With longer dosing, grade 1 increases in alkaline phosphatase were observed in 7 patients, associated with mostly grade 1 and in some cases, grade 2, unconjugated hyperbilirubinemia in 4 of the patients.
And later during Q/A:
The reason we're doing this [talking about SAE in the Quarterly CC] is because when we presented the data in December at ASH, we basically had to get the data, the pertinent data into 12 slides, and we focused largely on the efficacy data, the clinical responses, the molecular responses. I think we had 2 slides on safety, and I don't think that the 2 slides that we presented on safety did full justice to the clinical picture.
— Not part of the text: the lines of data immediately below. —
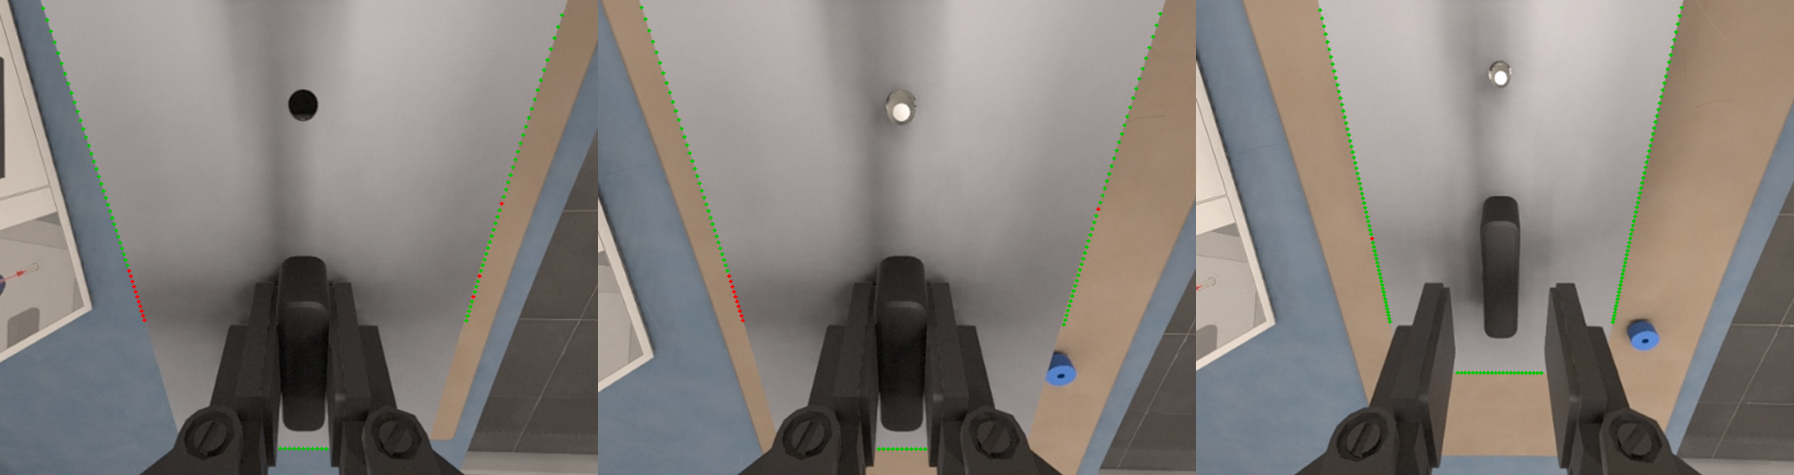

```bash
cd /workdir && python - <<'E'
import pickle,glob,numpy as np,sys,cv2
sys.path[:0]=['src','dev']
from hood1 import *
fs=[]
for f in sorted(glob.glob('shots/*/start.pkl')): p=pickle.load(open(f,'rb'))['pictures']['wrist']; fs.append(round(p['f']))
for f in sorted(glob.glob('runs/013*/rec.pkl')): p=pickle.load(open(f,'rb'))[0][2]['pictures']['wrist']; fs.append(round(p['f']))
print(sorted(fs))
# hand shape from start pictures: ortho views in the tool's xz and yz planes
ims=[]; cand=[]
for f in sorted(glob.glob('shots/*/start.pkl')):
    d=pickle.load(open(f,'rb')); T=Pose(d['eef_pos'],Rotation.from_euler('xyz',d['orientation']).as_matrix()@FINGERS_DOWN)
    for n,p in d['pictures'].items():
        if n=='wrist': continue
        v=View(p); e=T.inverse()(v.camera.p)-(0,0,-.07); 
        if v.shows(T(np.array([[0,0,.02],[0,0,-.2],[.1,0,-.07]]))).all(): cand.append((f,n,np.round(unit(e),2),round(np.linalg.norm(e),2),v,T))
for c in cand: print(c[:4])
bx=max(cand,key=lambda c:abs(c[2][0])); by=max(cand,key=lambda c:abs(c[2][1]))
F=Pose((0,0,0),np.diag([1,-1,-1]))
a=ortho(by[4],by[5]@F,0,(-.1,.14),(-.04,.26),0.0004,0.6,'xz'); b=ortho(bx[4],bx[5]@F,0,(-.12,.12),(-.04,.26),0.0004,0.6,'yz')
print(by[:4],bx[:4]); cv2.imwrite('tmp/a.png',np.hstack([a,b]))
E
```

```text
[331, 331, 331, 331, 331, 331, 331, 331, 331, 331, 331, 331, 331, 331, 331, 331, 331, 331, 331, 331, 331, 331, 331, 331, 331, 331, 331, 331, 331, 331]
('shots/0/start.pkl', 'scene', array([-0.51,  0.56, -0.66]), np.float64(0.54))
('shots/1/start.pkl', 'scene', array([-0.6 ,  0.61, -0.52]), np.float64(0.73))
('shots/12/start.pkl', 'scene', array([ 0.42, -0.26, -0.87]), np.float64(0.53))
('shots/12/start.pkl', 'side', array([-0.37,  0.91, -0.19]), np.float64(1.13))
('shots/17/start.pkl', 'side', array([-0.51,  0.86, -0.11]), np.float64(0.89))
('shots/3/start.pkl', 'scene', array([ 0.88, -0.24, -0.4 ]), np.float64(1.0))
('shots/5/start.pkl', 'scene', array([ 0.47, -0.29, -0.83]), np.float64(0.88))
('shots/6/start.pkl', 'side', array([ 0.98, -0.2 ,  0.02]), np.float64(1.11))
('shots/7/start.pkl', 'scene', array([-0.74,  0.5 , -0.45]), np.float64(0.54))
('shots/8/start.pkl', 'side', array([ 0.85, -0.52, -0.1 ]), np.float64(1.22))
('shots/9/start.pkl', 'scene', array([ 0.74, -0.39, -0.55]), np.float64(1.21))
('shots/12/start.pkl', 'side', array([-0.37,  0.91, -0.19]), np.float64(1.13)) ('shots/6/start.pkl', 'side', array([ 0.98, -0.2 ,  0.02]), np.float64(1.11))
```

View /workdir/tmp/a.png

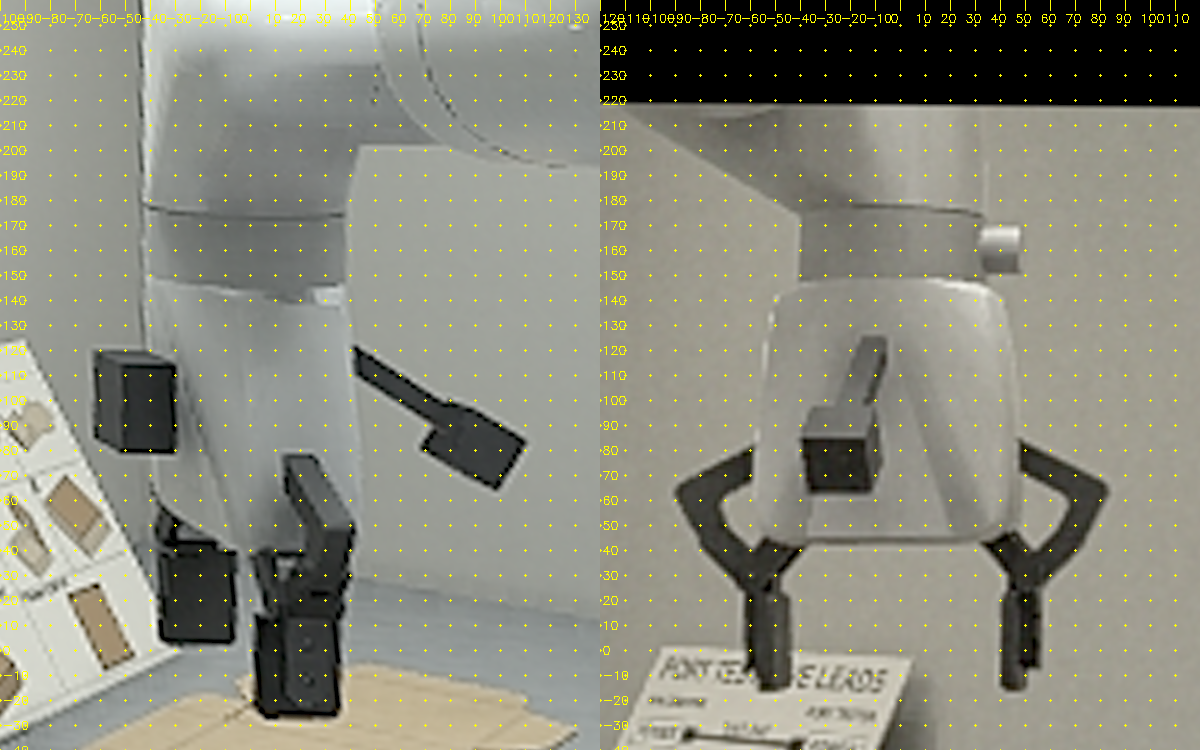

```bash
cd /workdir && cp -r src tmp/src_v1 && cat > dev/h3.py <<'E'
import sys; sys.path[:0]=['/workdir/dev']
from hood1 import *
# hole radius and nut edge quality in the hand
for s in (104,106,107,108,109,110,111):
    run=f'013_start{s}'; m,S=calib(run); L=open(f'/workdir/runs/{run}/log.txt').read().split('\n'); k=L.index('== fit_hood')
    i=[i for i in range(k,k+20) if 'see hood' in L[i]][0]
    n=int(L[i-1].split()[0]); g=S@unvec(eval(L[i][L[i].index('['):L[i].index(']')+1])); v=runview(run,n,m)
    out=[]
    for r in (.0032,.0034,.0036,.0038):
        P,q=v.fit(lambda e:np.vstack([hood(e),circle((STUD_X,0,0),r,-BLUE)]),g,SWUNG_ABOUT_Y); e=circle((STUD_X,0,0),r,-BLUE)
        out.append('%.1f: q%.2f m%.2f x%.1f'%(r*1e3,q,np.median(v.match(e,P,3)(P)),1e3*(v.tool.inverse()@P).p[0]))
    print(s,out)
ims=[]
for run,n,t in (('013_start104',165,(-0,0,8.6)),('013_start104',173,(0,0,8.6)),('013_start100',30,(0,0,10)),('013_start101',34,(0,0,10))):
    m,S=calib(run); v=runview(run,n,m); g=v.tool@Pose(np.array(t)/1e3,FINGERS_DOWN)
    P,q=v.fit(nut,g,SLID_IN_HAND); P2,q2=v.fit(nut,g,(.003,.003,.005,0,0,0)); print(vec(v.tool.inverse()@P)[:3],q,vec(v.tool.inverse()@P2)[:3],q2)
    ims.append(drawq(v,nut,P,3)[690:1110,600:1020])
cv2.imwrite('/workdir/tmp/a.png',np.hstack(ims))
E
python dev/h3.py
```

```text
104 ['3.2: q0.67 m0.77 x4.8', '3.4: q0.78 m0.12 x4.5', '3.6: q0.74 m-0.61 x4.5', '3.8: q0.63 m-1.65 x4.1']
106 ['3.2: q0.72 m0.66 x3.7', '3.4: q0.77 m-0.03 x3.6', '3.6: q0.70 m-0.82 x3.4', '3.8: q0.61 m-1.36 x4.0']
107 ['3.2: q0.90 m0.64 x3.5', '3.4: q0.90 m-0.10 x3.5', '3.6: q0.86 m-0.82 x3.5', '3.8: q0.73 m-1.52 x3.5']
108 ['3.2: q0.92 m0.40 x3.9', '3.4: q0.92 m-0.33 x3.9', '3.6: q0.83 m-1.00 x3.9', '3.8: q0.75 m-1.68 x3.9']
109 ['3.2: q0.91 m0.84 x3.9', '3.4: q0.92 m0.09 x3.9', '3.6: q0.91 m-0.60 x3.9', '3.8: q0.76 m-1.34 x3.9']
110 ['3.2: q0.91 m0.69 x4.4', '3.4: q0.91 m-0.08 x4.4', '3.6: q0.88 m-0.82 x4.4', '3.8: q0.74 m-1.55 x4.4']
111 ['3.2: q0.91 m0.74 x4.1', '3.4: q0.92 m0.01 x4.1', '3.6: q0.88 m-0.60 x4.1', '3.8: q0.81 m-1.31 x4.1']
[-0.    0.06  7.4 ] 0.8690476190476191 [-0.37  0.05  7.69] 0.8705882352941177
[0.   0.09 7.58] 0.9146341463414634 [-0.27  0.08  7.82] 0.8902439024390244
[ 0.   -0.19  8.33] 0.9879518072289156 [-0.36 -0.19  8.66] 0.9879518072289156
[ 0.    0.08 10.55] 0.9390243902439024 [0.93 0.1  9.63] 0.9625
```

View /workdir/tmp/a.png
We did present at ASH that there were rises in alanine transaminase and aspartate transaminase. And what we did -- what we have not observed at the time of the ASH meeting, and I think where your -- just to really get to the meat of your question, what we have not observed at the time of the ASH presentation were the increases in alkaline phosphatase that have been observed with chronic dosing.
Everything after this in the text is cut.